A Sad State of Affairs

You may not have all the same chic outfits, fancy cars and new electronics as your neighbour (not to mention, you don’t show them off to the same obnoxious degree), but you may have something she doesn’t: happiness. People who are more materialistic are also more depressed and less satisfied than the rest of us, say psychology and business researchers at Baylor University in Waco, Texas. That’s because these folks are constantly obsessed with what they don’t have, instead of feeling grateful for what they’ve already got.

Humans are healthier when we focus on others. Since we can’t survive without each other’s support, the little lift we get by helping another individual is a hard-wired reward to make sure we keep doing it.

If people spend a lot of time buying new stuff for themselves, they simply wind up wanting more, and feeling grossly deprived in the process. Apparently, all this takes so much selfish inward concentration that they miss out on that happy little perk that comes from focusing on someone else’s needs.

Hence the crushing existential emptiness.

Hm. My house is modest, my clothes are sensibly priced and my iPhone 6 is, um, not yet a reality.

But now I feel much, much better about it.

Sure, she looks happy.
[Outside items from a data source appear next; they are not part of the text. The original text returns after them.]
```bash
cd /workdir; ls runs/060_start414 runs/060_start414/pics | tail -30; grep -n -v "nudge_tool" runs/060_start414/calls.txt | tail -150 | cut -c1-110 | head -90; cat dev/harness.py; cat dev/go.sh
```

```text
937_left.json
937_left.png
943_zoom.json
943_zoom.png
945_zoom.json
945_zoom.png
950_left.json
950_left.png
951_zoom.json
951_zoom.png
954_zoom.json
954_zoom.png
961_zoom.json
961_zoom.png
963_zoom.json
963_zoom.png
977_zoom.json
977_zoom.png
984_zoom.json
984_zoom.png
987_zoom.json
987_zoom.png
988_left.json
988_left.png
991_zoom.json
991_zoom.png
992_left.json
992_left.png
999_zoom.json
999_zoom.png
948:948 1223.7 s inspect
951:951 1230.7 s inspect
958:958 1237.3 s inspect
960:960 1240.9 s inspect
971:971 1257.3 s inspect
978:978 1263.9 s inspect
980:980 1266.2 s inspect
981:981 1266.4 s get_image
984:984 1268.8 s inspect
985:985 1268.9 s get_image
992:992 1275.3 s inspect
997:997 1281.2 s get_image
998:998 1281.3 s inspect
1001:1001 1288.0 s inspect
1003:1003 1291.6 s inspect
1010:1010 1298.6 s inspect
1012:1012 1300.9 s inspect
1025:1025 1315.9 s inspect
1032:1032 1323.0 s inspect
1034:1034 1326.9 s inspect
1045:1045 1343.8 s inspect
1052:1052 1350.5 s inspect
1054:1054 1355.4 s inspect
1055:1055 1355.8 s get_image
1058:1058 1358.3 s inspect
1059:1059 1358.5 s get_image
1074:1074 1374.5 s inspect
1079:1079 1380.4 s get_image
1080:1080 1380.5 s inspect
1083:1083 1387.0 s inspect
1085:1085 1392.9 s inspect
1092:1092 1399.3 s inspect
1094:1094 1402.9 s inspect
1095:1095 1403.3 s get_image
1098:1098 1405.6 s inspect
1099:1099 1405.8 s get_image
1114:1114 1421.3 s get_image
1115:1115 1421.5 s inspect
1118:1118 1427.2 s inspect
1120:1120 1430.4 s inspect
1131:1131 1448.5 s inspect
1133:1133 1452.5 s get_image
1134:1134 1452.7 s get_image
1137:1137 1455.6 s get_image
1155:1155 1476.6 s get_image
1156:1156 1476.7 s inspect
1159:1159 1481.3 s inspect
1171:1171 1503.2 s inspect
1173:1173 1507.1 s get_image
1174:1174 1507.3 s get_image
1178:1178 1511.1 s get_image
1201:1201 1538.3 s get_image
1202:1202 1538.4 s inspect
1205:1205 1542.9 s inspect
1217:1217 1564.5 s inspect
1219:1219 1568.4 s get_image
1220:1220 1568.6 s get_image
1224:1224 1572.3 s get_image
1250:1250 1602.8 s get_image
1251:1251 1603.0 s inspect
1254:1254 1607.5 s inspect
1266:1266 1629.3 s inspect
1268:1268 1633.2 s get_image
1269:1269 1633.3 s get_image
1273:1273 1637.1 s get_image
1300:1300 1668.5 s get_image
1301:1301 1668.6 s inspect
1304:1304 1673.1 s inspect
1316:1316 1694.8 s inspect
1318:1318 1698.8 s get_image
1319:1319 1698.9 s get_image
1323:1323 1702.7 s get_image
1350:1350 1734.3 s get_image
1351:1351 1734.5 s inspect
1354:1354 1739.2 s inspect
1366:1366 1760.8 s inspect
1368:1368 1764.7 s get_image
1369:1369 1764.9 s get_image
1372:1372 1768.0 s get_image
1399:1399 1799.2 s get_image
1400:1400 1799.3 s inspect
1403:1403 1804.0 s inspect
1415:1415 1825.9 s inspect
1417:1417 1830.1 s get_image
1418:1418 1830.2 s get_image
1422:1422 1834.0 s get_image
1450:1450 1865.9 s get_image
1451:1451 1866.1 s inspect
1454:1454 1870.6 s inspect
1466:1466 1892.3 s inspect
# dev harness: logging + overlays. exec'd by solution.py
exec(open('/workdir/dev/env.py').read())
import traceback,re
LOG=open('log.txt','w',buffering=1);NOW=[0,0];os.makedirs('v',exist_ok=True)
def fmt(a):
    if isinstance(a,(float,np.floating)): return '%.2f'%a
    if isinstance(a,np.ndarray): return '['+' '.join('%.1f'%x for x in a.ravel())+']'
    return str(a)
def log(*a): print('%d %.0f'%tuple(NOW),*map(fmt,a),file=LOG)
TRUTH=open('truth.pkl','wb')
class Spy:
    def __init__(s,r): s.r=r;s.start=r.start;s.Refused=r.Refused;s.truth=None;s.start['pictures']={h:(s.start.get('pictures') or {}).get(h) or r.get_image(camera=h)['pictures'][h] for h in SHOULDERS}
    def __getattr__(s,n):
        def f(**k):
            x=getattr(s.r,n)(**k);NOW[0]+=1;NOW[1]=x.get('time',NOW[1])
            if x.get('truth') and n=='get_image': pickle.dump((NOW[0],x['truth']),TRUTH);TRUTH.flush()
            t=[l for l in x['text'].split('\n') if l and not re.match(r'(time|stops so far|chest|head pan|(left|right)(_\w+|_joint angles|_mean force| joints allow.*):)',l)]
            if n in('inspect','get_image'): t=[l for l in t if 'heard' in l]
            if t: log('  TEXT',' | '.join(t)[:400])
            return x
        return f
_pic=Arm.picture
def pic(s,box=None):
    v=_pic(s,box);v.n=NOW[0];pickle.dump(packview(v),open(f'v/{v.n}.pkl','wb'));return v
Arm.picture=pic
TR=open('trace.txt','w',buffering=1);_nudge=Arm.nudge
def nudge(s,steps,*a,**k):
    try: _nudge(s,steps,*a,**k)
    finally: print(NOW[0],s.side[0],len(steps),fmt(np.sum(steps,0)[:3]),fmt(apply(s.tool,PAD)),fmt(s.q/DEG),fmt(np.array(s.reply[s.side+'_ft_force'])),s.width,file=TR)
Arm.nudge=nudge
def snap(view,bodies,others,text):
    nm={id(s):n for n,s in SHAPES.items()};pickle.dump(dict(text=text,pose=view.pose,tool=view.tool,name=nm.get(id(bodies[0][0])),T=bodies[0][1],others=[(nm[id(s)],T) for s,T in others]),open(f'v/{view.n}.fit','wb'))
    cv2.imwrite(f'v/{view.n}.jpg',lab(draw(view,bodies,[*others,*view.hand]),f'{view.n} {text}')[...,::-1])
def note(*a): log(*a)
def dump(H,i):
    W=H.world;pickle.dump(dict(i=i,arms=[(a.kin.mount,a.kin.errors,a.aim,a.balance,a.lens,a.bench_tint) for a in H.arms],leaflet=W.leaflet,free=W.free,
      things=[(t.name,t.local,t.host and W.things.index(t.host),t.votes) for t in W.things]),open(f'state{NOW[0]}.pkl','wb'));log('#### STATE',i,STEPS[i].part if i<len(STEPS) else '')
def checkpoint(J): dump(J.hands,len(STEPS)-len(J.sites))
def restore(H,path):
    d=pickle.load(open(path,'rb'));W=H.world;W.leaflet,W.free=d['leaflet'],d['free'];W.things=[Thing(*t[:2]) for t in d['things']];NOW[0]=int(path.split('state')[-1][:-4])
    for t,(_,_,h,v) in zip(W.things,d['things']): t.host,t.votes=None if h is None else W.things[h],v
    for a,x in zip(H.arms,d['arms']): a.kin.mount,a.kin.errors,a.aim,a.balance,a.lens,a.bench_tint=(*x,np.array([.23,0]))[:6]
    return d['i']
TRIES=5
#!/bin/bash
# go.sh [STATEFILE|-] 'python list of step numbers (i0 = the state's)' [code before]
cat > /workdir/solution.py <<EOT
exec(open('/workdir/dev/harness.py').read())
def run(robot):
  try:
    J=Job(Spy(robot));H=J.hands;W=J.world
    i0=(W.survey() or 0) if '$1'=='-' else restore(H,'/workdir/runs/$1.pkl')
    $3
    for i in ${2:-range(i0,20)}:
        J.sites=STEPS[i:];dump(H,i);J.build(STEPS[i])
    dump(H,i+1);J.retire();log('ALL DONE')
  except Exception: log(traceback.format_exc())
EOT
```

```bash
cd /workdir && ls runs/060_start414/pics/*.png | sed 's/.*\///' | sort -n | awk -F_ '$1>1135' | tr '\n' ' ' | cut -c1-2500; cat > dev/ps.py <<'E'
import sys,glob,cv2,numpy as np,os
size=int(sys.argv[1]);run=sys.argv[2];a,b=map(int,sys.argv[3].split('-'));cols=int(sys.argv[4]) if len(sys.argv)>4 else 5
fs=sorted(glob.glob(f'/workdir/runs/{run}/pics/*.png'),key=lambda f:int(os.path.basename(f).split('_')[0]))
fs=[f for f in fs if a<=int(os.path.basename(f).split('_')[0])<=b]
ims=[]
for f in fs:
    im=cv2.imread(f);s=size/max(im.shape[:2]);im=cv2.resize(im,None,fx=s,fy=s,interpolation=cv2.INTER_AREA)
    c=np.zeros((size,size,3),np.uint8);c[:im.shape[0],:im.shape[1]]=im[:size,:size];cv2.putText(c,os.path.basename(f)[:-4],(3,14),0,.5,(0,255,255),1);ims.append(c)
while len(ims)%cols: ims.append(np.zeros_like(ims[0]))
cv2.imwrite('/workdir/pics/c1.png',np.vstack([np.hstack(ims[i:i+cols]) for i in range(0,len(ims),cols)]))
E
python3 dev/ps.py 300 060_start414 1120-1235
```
But inside, her soul is dying. (Photo courtesy of photostock / FreeDigitalPhotos.net)

Sure, she looks happy. But inside, her soul is dying. (Photo courtesy of photostock / FreeDigitalPhotos.net)

Up in the Air

Imagine performing CPR to try to save an almost lifeless heart attack victim. Imagine doing it for two hours straight. Now picture doing it 30,000 feet above the ground, on a cramped overnight passenger flight. A 60-year-old man is alive today only because a trio of young (and clearly energetic) men doggedly kept his blood pumping. Dave Monks, an Australian doctor, and two men from Toronto – pharmacist Ramon Goomber and his buddy, police constable Ming Li – did everything they could to keep the passenger’s weak heart in beat mode (they lost his pulse 38 times before the plane could make an emergency landing in Beijing). Besides the CPR, they made good use of an on-board defibrillator, medications from the first-aid kit and three tanks of oxygen. All were applied in the narrow confines of the plane.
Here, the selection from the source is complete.